A prioridade é separar defeito físico, recusa da transação e bloqueio da conta. Trocar o plástico não resolve falta de limite de crédito, compra fora do perfil, senha bloqueada ou fatura em atraso. Da mesma forma, insistir em várias maquininhas não recupera um chip trincado e ainda pode expor o cartão a terceiros.

Este guia explica como testar com segurança, quando pedir substituição, como manter pagamentos essenciais e o que fazer se houver tarifa ou golpe. O conteúdo é educativo e não substitui o contrato, o diagnóstico do emissor nem orientação jurídica para um caso individual.

Primeiro: identifique qual função deixou de operar

Um cartão físico reúne mais de uma forma de pagamento. Antes de pedir nova via, observe exatamente onde ocorre a falha:

  • chip: a maquininha não lê, mostra erro ou pede reinserção;
  • aproximação (NFC): o cartão funciona inserido, mas não encostado;
  • tarja magnética: pode ser usada em situações específicas, mas não deve ser tratada como solução universal;
  • compras online: dependem de número, validade, CVC, autenticação e regras do emissor;
  • carteira digital: usa um token vinculado ao cartão e pode continuar ou parar após a troca;
  • saque: depende do caixa eletrônico, senha, função habilitada e condições do produto.

Abra o aplicativo oficial e procure o status do cartão. Veja se ele está bloqueado, vencido, aguardando desbloqueio, cancelado ou com alguma função desativada. Se o plástico acabou de chegar, siga o procedimento de como desbloquear o cartão antes de concluir que existe defeito.

Confira também validade, limite disponível e alertas do banco. Um cartão pode ser recusado mesmo fisicamente intacto; o guia sobre cartão recusado mesmo com limite ajuda a investigar autorização, segurança e estabelecimento sem confundir tudo com chip quebrado.

Chip não funciona: passo a passo seguro

1. Pare de repetir a operação

Se a maquininha falhou, pergunte se a transação foi aprovada antes de tentar novamente. Uma resposta incompleta no terminal pode gerar compra pendente ou até uma cobrança duplicada quando o pagamento é repetido no impulso.

Abra o aplicativo e confira as notificações. Se não houver lançamento e o estabelecimento confirmar a falha, faça no máximo um teste em outro terminal confiável. O erro em uma única maquininha não prova defeito do cartão; a repetição em equipamentos diferentes é um sinal mais útil.

Não permita que o atendente leve o cartão para outro ambiente. Mantenha o plástico à vista e cubra o teclado ao digitar a senha.
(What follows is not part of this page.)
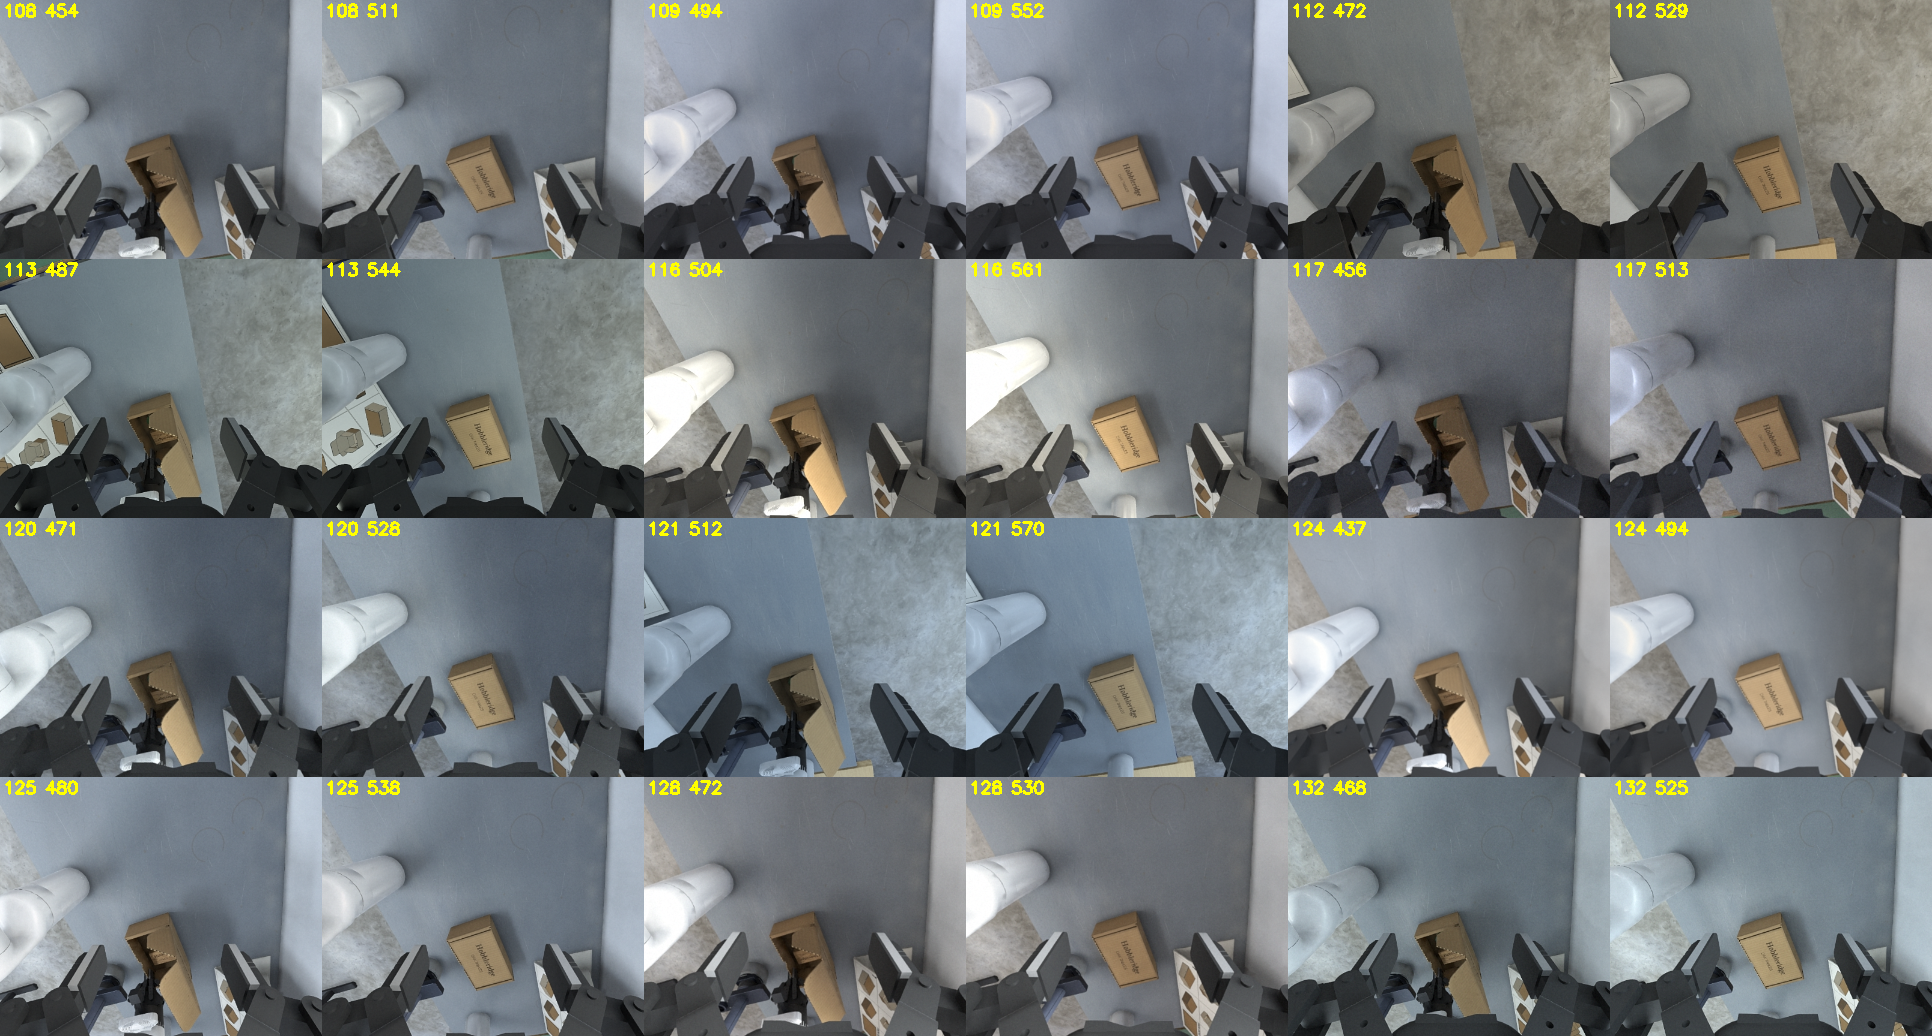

Se alguém pedir foto, CVC, token ou código de SMS para “validar o chip”, interrompa o atendimento.

2. Verifique o estado físico

Observe se há:

  • trinca ou dobra no plástico;
  • chip solto, riscado, escurecido ou descolado;
  • partes separando nas bordas;
  • sinais de calor ou deformação;
  • tinta, cola, gordura ou sujeira sobre o chip;
  • corte próximo à antena de aproximação;
  • nome, validade ou números ilegíveis.

Para sujeira superficial, passe com cuidado um pano macio e seco. Não use álcool, solvente, lixa, objeto metálico, borracha abrasiva, secador, água ou cola. O cartão não deve ser aberto, prensado ou aquecido. Se o dano é visível, pare de usar e solicite substituição.

Também não tente “reviver” o chip inserindo o plástico repetidas vezes ou dobrando-o dentro do terminal. Além de agravar o defeito, isso pode fazer o cartão ficar preso na maquininha.

3. Use outro meio de pagamento

Se precisar concluir uma compra legítima, prefira:

  • cartão virtual no aplicativo oficial;
  • carteira digital já configurada;
  • outro cartão sob seu controle;
  • Pix ou débito, se o valor e o destinatário estiverem corretos;
  • pagamento posterior, quando o fornecedor permitir sem custo indevido.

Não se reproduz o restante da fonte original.